Steroids at Discharge Could Become COVID-19 Standard of Care
Researchers recently reported in the peer-review journal Frontiers in Medicine that patients prescribed steroids had a lower risk of death post-hospital discharge than those who didn't receive the anti-inflammatory medicines.
“Our study is the first to examine the relationship between inflammation during hospitalization for COVID-19 and mortality after the patient has ‘recovered’,” said first author Prof Arch G Mainous III, vice chair for research in the Department of Community Health and Family Medicine at the University of Florida Gainesville, in a press release issued on May 12, 2022.
“Here we show that the stronger the inflammation during the initial hospitalization, the greater the probability that the patient will die within 12 months after seemingly ‘recovering’ from COVID-19.”
Mainous said: “Many infectious diseases are accompanied by an increase in inflammation. Most times the inflammation is focused or specific to where the infection is.”
“COVID-19 is different because it creates inflammation in many places besides the airways, for example in the heart, brain, and kidneys. High degrees of inflammation can lead to tissue damage.”
‘Oral steroid prescriptions at discharge among these hospitalized COVID-19 patients were found to be associated with a lower risk of death post-discharge.’
‘The results of this study reaffirm the importance of post-acute COVID-19 sequelae.’
Mainous and colleagues studied the de-identified electronic health records of 1,207 adults hospitalized in 2020 or 2021 after testing positive for COVID-19 within the University of Florida health system, and who had been followed up for at least one year after discharge.
As a proxy for the severity of systemic inflammation during hospitalization, they used a common and validated measure, the concentration in blood of the molecule C-reactive protein (CRP), secreted by the liver in response to a signal by active immune cells.
As expected, the blood concentration of CRP during hospitalization was strongly correlated with the severity of COVID-19: 59.4 mg/L for hospitalized patients who didn’t require supplemental oxygen, 126.9 mg/L for those who needed extra oxygen through non-invasive, non-mechanical ventilation, and 201.2 mg/L for the most severe cases, who required ventilation through a ventilator or through extracorporeal membrane oxygenation.
COVID-19 patients with the highest CRP concentration measured during their hospital stay had a 61% greater hazard – corrected for other risk factors – of dying of any cause within one year of discharge from the hospital than patients with the lowest CRP concentration.

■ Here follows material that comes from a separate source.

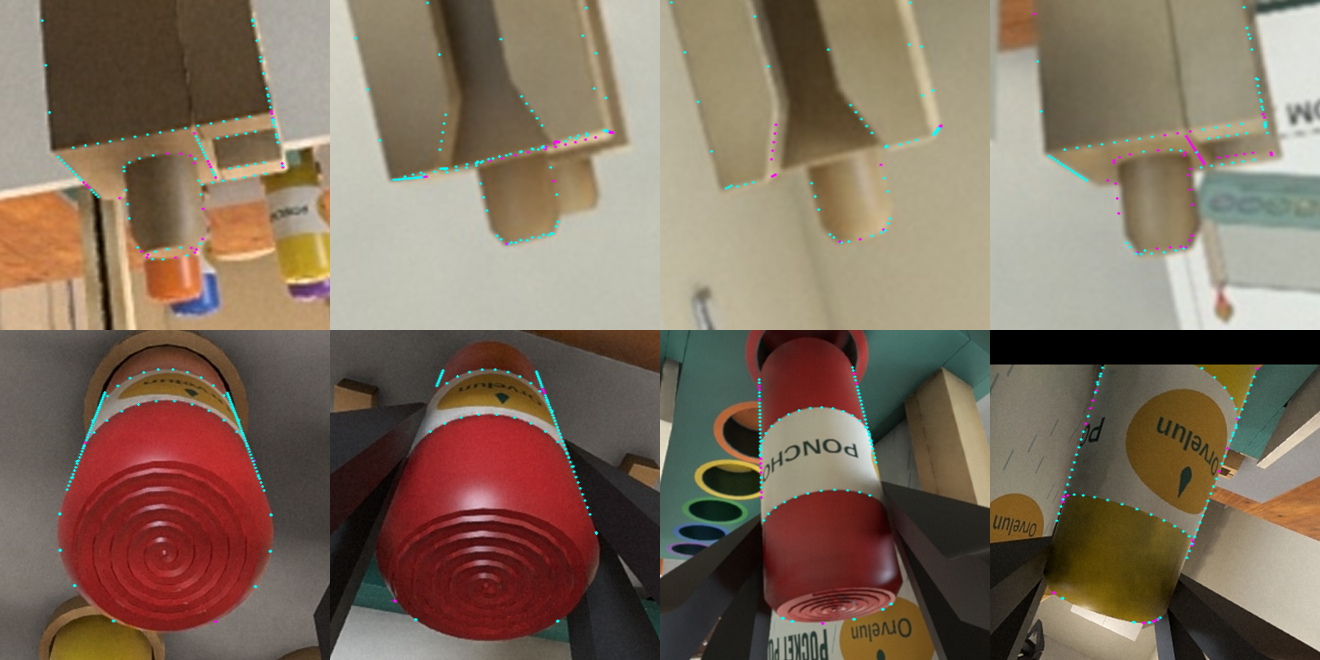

Importantly, the authors showed that the elevated hazard of death from any cause associated with severe inflammation was lowered again by 51% if the patient was prescribed anti-inflammatory steroids after their hospitalization.
These results mean that the severity of inflammation during hospitalization for COVID-19 can predict the risk of subsequent serious health problems, including death, from ‘long COVID’.
They also imply that current recommendations for best practice may need to be changed, to include a more widespread prescription of orally taken steroids to COVID-19 patients upon their discharge.
“When someone has a cold or even pneumonia, we usually think of the illness being over once the patient recovers. This is different from a chronic disease, like congestive heart failure or diabetes, which continue to affect patients after an acute episode.”
“We may similarly need to start thinking of COVID-19 as having ongoing effects in many parts of the body after patients have recovered from the initial episode,” said Mainous.
“Once we recognize the importance of ‘long COVID’ after seeming ‘recovery’, we need to focus on treatments to prevent later problems, such as strokes, brain dysfunction, and especially premature death.”
The current U.S. NIH recommendations for the care of COVID-19 hospitalized patients recommend steroids only for patients who need supplemental oxygen.
The finding that the use of steroids prescribed upon discharge from the hospital and the corresponding reduced risk of mortality indicate that treating inflammation after the acute COVID-19 episode may act as a buffer to the downstream mortality risk.
‘Perhaps this requires a reconceptualization of COVID-19 as both an acute disease and potentially a chronic disease because of the lingering risks,’ stated these researchers.
Weaknesses in the study include it is a limited number of cases at one institution and the data are observational. Thus, the analyses related to steroids and downstream mortality require a clinical trial to confirm these suggestive findings. Third, the researchers did not have death certificates available to them to compute cause of death.
Steroids in severe disease needing respiratory assistance in hospitalized patients clearly saves lives. Steroids in milder cases does not have the proof and may be detrimental.
The study authors declared that the research was conducted in the absence of any commercial or financial relationships that could be construed as a potential conflict of interest.